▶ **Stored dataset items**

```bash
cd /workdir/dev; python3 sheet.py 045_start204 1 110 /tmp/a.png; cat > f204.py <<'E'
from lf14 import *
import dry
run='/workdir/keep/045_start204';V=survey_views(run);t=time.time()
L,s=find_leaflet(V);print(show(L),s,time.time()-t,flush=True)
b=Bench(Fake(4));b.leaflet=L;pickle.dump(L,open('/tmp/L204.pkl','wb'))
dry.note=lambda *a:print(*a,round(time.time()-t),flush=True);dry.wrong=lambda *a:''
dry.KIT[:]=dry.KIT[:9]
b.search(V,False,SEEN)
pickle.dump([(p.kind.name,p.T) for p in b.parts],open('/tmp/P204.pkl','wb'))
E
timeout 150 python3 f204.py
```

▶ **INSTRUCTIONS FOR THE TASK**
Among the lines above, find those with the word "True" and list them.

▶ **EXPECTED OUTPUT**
L,s=find_leaflet(V);print(show(L),s,time.time()-t,flush=True)
dry.note=lambda *a:print(*a,round(time.time()-t),flush=True);dry.wrong=lambda *a:''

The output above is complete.